Another suggestion from the board calls on the administration and lawmakers to better integrate private sector, faith-based and nonprofit organizations that regularly play a role in natural disaster response and recovery.
“(The) private sector is responsible for so much in disasters, and they own so much of the infrastructure or key capabilities that we depend on,” Fenton said. “And so we need to be able to leverage those retailers, those small businesses and we need to give them a way to integrate with these events.”
Congressional action
Many of the recommendations from the review council will need to run through Congress, where work overhauling FEMA began last year.
The House Transportation and Infrastructure Committee voted 57-3 in September to approve a bill that would make several changes to the FEMA, including removing it from the Department of Homeland Security and making the agency its own Cabinet-level department.
The legislation would create one application for federal natural disaster assistance from FEMA, the Department of Agriculture, Department of Health and Human Services, Department of Housing and Urban Development and the Small Business Administration.

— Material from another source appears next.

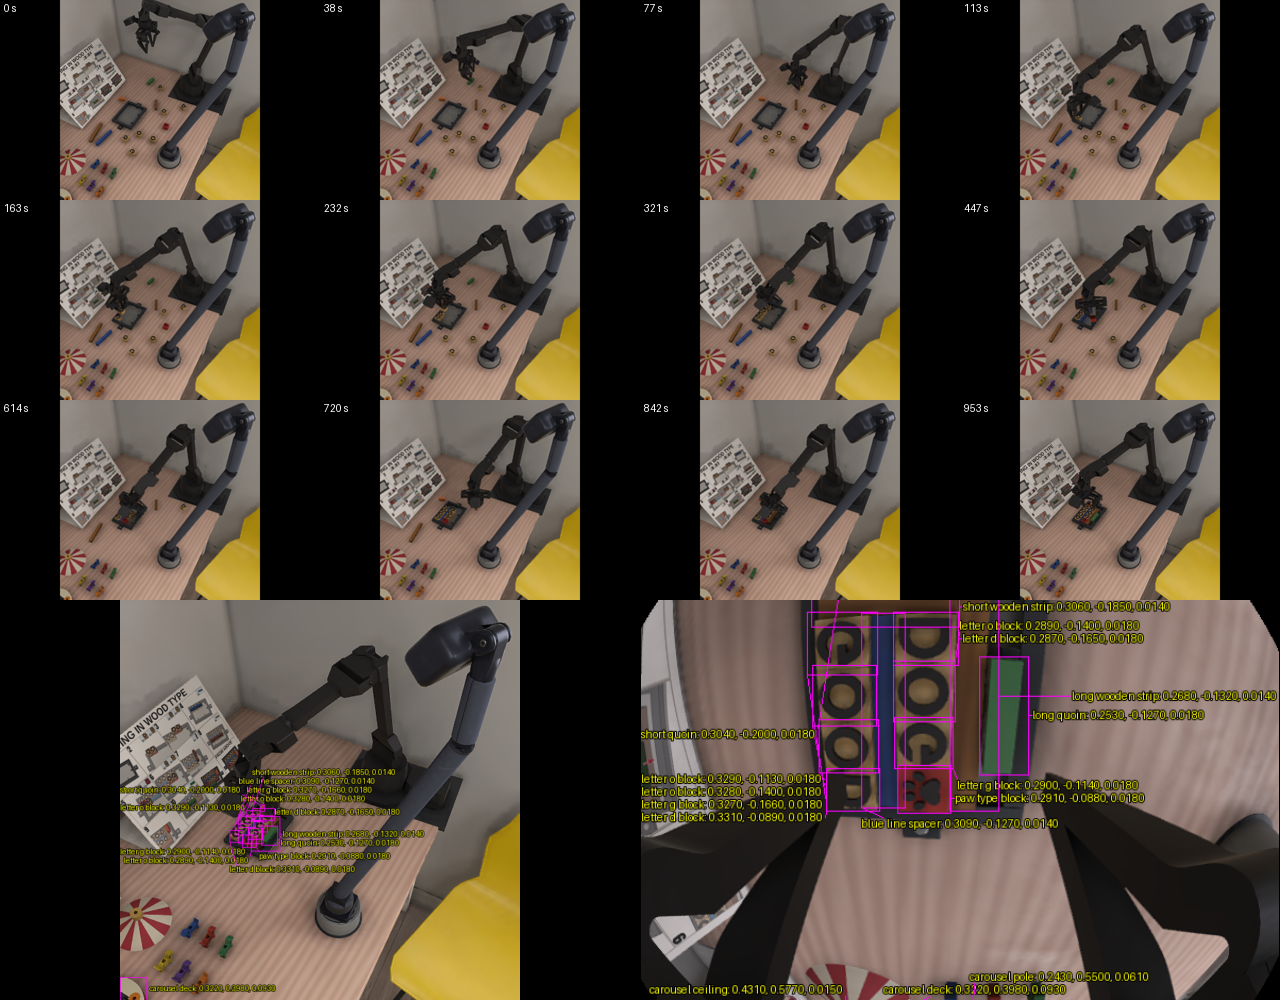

It would also give local and state governments more flexibility in deciding which types of emergency housing best meet the needs of their residents following different natural disasters.
House Republican leaders have yet to bring the bipartisan bill to the floor for a vote.
Disaster survivors
On a call organized by disaster relief advocacy group Organizing Resilience, disaster survivors said the council did well at identifying problems with the current infrastructure, but that the recommendations appeared to come up short.
“Our concern for disaster survivors is that some of the recommended changes may not reflect what the council heard from survivors about what they need,” Maddie Sloan, the director of disaster recovery at the social justice nonprofit Texas Appleseed, said on the call shortly after the report was published.
© iStock - ArtemSam
FEMA would be unable to act on many of the recommendations on its own without congressional approval, Sloan said, while many of the “transformative actions” the agency has taken over the past 18 months have significantly weakened disaster response.
The changes shifted responsibility from the federal agency to states, tribes, local government and individuals, she said. Thursday’s recommendations would only worsen that problem.
“Survivors absolutely want a more streamlined system, and they need help to get to them faster,” Sloan said. “But these recommendations, particularly around individual assistance, in fact slash the help that’s available to individual survivors.”
One such change, allowing only relief for survivors whose homes are uninhabitable, means that costs related to auto repair or replacement, medical care or funerals cannot be covered, Sloan said.
Shifting responsibility to state and local governments, without any federal guarantee of repayment, would leave more survivors without access to critical funds, Sloan and other panelists said.
Michael McLemore, an organizer in St. Louis and a survivor of the tornado there last year, said the federal response was marked by “abdicating responsibility, playing political games and shifting the burdens of states and … cities.”
It took the agency nearly eight months to even start obligating funds, leaving the city to shoulder the cost in the meantime, McLemore said.
The panel called for passage of the bipartisan FEMA bill, sponsored by Missouri Republican Sam Graves and Washington Democrat Rick Larsen, along with 68 other cosponsors, that would take FEMA out of DHS management and reestablish it as an independent agency.